Seorang Muslim yang kokoh imannya akan selalu berada dalam kondisi bahagia (sa’adah). Sebab, pandangannya tidak berhenti sampai dunia ini saja. Perspektif hidupnya menembus batas-batas dunia dan materi. Negeri akhirat adalah tujuan dan kehidupan yang sebenarnya. Karena itulah, dia yakin, Allah SWT selalu memberikan yang terbaik untuk dirinya, sebab Allah Maha Pengasih dan Penyayang.

Seorang Muslim yakin, bahwa silaturrahim yang dijalankannya adalah ibadah dan pasti akan mendatangkan manfaat sebagaimana disabdakan oleh Rasulullah saw. Namun, bagaimana wujud pastinya, dia serahkan kepada Allah. Sebab, dalam kehidupan kita, begitu banyak misteri yang tidak kita pahami. Orang baik, sholeh, rajin bekerja, ditimpa musibah-demi musibah, diberi ujian demi ujian kesulitan hidup.
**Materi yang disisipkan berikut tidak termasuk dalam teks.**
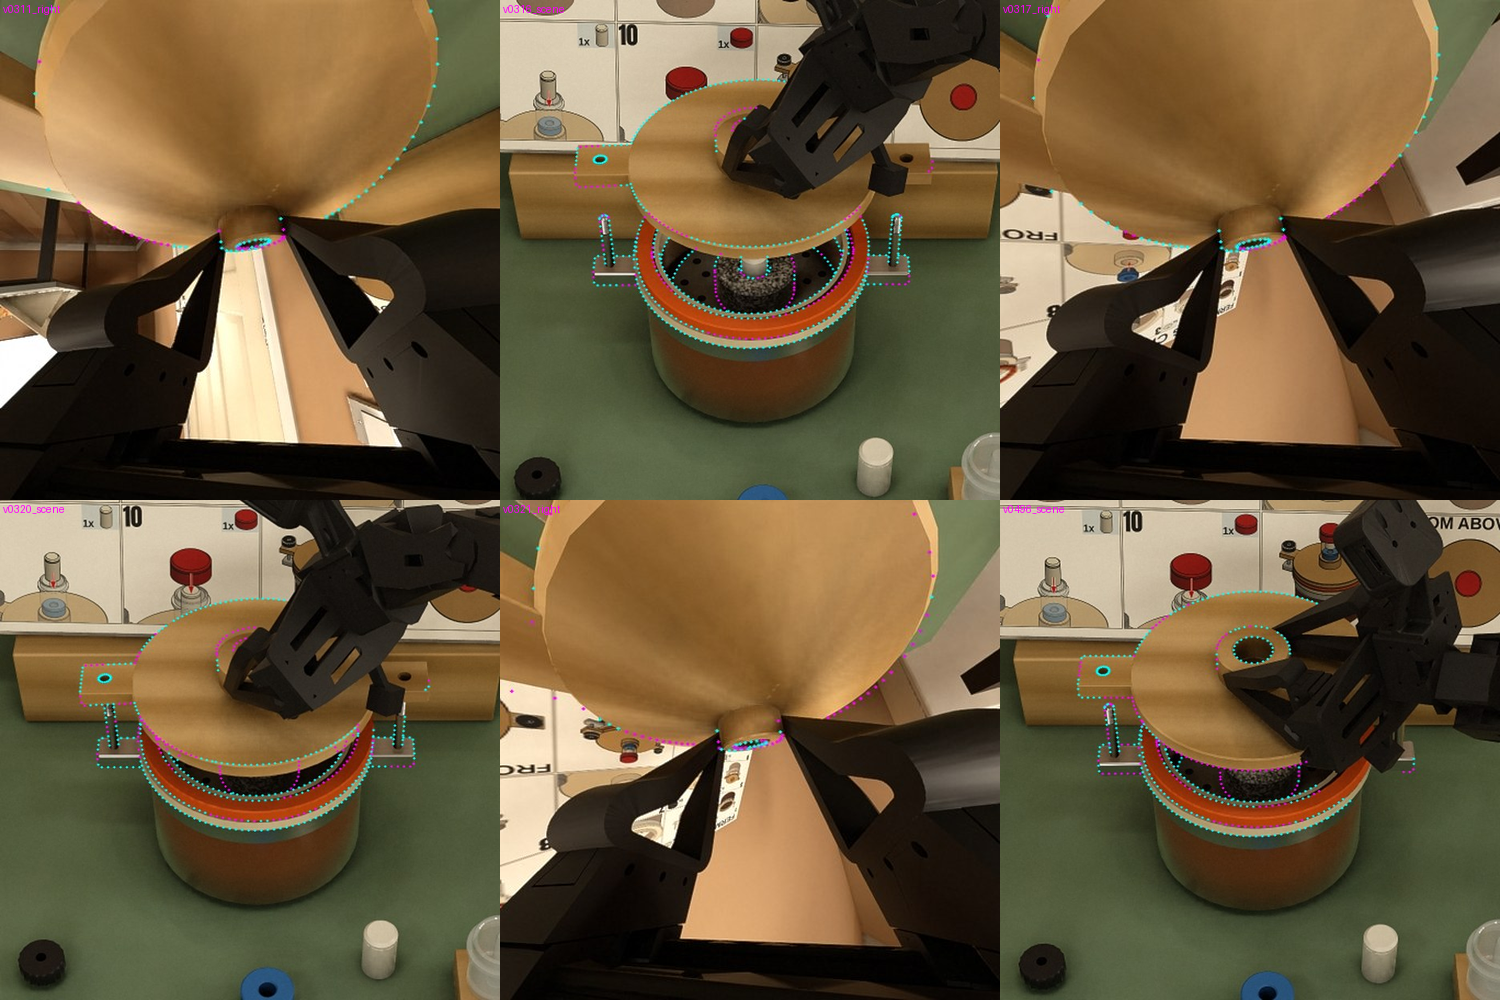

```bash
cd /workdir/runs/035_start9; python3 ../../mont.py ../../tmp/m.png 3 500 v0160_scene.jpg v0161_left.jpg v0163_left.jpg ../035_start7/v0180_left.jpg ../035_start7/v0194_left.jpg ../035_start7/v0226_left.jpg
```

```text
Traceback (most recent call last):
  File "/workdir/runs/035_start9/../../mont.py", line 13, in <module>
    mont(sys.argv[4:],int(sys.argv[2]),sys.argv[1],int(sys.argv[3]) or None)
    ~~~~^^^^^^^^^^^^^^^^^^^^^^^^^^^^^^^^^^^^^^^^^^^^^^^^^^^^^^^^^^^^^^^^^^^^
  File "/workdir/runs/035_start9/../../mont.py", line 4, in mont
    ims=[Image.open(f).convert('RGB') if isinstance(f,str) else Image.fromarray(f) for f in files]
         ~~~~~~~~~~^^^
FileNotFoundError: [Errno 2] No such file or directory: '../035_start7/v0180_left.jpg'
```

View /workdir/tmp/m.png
Sementara orang jahat, mengaku sebagai pezina, justru terkadang tampak seolah-olah bahagia, ceria selalu tampil di layar kaca, dimana-mana disanjung dan dipuja sebagai diva. Itu rahasia kehidupan yang tidak selalu bisa dipahami manusia.

Berbasis kepada keimanan kita kepada keadilan dan kasih sayang Allah, tidak sepatutnya kita mendikte Allah dengan kemauan kita. Silaturrahim dan perintah-perintah Allah lain kita jalankan sebagai bukti kesyukuran kita pada-Nya. Kita perlu sadar, kadangkala, Allah memberikan karunia kepada kita dalam bentuk yang tidak kita minta. Kita minta atau berharap mendapatkan rizki dalam bentuk uang tunai. Padahal, bisa jadi, rizki itu diberikan kepada kita dalam bentuk lain, misalnya dalam bentuk kesehatan kita dan keluarga kita.

Jadi, mari kita jalankan salah satu ajaran yang indah ini: menjalin silaturrahim, dengan orang tua, saudara, kerabat, dan para sahabat. Kita yakin, sesuai sabda Nabi saw, silaturrahim pasti membawa berkah dan manfaat dalam hidup kita. Bentuknya apa pun, kita serahkan kepada Allah yang Maha Bijaksana. Wallahu a’lam bil-shawab.